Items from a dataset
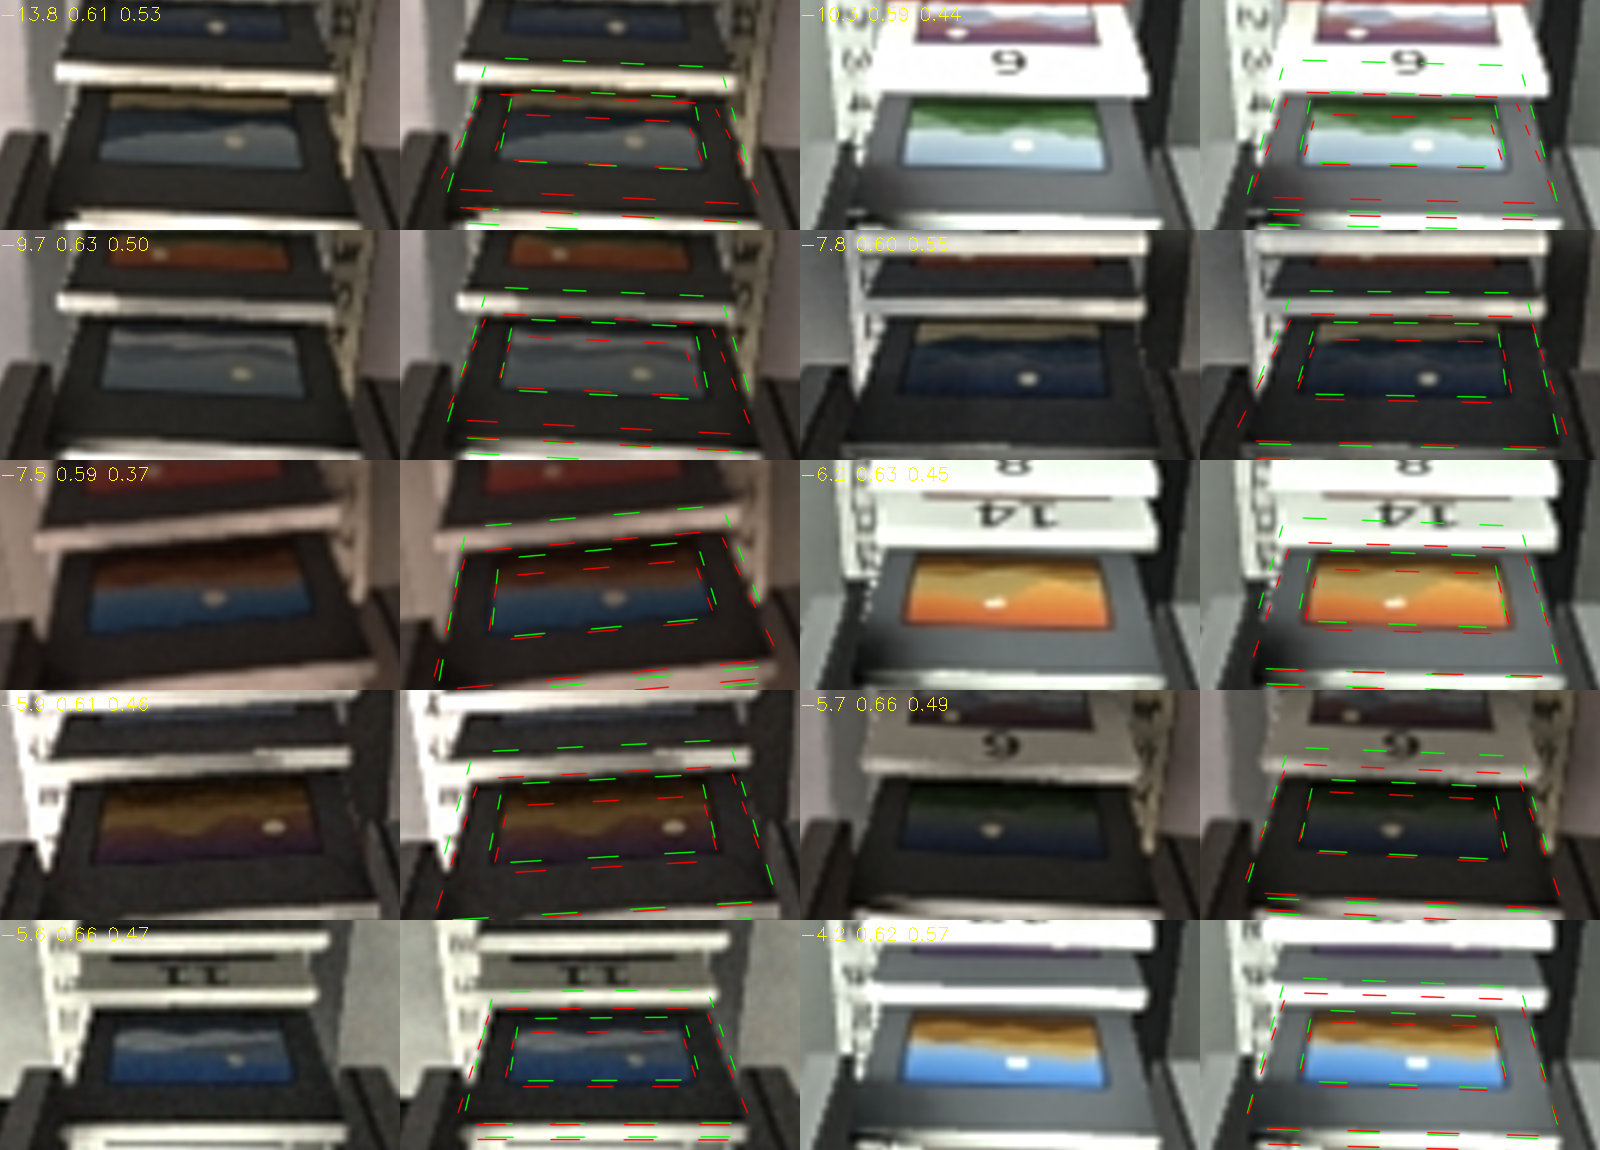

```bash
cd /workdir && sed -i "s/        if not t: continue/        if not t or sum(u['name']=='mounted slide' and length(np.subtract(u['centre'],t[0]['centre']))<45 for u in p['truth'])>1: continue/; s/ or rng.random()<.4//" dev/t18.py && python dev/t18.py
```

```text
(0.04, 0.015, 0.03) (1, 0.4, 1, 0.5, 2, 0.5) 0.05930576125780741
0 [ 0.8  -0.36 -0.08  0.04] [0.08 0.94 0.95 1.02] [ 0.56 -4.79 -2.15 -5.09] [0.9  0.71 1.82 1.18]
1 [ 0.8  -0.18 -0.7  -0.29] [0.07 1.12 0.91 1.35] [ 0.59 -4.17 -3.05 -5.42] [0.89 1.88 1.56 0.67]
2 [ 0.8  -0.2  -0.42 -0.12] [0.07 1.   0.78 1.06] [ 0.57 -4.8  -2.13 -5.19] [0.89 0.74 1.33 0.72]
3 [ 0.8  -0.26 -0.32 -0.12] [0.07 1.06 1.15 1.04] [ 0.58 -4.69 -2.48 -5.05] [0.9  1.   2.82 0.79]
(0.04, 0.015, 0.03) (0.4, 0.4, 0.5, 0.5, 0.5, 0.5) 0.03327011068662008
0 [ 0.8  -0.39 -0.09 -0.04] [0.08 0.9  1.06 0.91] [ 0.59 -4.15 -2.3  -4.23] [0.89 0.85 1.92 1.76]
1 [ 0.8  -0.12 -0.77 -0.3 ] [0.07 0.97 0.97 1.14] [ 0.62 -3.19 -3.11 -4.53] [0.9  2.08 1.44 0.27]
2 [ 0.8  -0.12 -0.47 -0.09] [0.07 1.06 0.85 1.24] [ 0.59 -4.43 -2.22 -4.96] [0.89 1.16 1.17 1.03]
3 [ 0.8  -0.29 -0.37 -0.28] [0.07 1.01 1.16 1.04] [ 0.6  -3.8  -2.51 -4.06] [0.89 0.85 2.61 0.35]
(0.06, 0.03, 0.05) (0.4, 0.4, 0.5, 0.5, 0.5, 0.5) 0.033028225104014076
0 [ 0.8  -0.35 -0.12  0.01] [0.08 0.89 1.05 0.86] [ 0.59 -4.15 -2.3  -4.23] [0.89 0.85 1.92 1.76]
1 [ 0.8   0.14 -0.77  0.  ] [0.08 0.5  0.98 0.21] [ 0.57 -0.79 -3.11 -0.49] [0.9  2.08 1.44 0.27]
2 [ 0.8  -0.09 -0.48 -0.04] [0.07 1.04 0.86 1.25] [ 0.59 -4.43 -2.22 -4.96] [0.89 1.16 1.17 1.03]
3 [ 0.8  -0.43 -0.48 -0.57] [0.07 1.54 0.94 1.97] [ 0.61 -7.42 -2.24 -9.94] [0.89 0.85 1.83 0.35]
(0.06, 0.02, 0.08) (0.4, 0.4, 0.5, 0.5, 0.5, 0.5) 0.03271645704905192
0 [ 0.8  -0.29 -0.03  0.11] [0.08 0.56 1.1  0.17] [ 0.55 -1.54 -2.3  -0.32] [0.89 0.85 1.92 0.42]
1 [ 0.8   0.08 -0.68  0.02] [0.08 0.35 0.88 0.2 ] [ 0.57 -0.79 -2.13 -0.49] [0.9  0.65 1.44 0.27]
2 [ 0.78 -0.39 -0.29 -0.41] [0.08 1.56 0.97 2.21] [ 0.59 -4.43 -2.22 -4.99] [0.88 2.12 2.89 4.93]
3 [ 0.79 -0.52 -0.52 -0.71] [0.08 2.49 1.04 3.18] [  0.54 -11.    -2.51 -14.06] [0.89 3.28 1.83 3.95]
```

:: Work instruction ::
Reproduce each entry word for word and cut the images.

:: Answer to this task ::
```bash
cd /workdir && sed -i "s/        if not t: continue/        if not t or sum(u['name']=='mounted slide' and length(np.subtract(u['centre'],t[0]['centre']))<45 for u in p['truth'])>1: continue/; s/ or rng.random()<.4//" dev/t18.py && python dev/t18.py
```

```text
(0.04, 0.015, 0.03) (1, 0.4, 1, 0.5, 2, 0.5) 0.05930576125780741
0 [ 0.8  -0.36 -0.08  0.04] [0.08 0.94 0.95 1.02] [ 0.56 -4.79 -2.15 -5.09] [0.9  0.71 1.82 1.18]
1 [ 0.8  -0.18 -0.7  -0.29] [0.07 1.12 0.91 1.35] [ 0.59 -4.17 -3.05 -5.42] [0.89 1.88 1.56 0.67]
2 [ 0.8  -0.2  -0.42 -0.12] [0.07 1.   0.78 1.06] [ 0.57 -4.8  -2.13 -5.19] [0.89 0.74 1.33 0.72]
3 [ 0.8  -0.26 -0.32 -0.12] [0.07 1.06 1.15 1.04] [ 0.58 -4.69 -2.48 -5.05] [0.9  1.   2.82 0.79]
(0.04, 0.015, 0.03) (0.4, 0.4, 0.5, 0.5, 0.5, 0.5) 0.03327011068662008
0 [ 0.8  -0.39 -0.09 -0.04] [0.08 0.9  1.06 0.91] [ 0.59 -4.15 -2.3  -4.23] [0.89 0.85 1.92 1.76]
1 [ 0.8  -0.12 -0.77 -0.3 ] [0.07 0.97 0.97 1.14] [ 0.62 -3.19 -3.11 -4.53] [0.9  2.08 1.44 0.27]
2 [ 0.8  -0.12 -0.47 -0.09] [0.07 1.06 0.85 1.24] [ 0.59 -4.43 -2.22 -4.96] [0.89 1.16 1.17 1.03]
3 [ 0.8  -0.29 -0.37 -0.28] [0.07 1.01 1.16 1.04] [ 0.6  -3.8  -2.51 -4.06] [0.89 0.85 2.61 0.35]
(0.06, 0.03, 0.05) (0.4, 0.4, 0.5, 0.5, 0.5, 0.5) 0.033028225104014076
0 [ 0.8  -0.35 -0.12  0.01] [0.08 0.89 1.05 0.86] [ 0.59 -4.15 -2.3  -4.23] [0.89 0.85 1.92 1.76]
1 [ 0.8   0.14 -0.77  0.  ] [0.08 0.5  0.98 0.21] [ 0.57 -0.79 -3.11 -0.49] [0.9  2.08 1.44 0.27]
2 [ 0.8  -0.09 -0.48 -0.04] [0.07 1.04 0.86 1.25] [ 0.59 -4.43 -2.22 -4.96] [0.89 1.16 1.17 1.03]
3 [ 0.8  -0.43 -0.48 -0.57] [0.07 1.54 0.94 1.97] [ 0.61 -7.42 -2.24 -9.94] [0.89 0.85 1.83 0.35]
(0.06, 0.02, 0.08) (0.4, 0.4, 0.5, 0.5, 0.5, 0.5) 0.03271645704905192
0 [ 0.8  -0.29 -0.03  0.11] [0.08 0.56 1.1  0.17] [ 0.55 -1.54 -2.3  -0.32] [0.89 0.85 1.92 0.42]
1 [ 0.8   0.08 -0.68  0.02] [0.08 0.35 0.88 0.2 ] [ 0.57 -0.79 -2.13 -0.49] [0.9  0.65 1.44 0.27]
2 [ 0.78 -0.39 -0.29 -0.41] [0.08 1.56 0.97 2.21] [ 0.59 -4.43 -2.22 -4.99] [0.88 2.12 2.89 4.93]
3 [ 0.79 -0.52 -0.52 -0.71] [0.08 2.49 1.04 3.18] [  0.54 -11.    -2.51 -14.06] [0.89 3.28 1.83 3.95]
```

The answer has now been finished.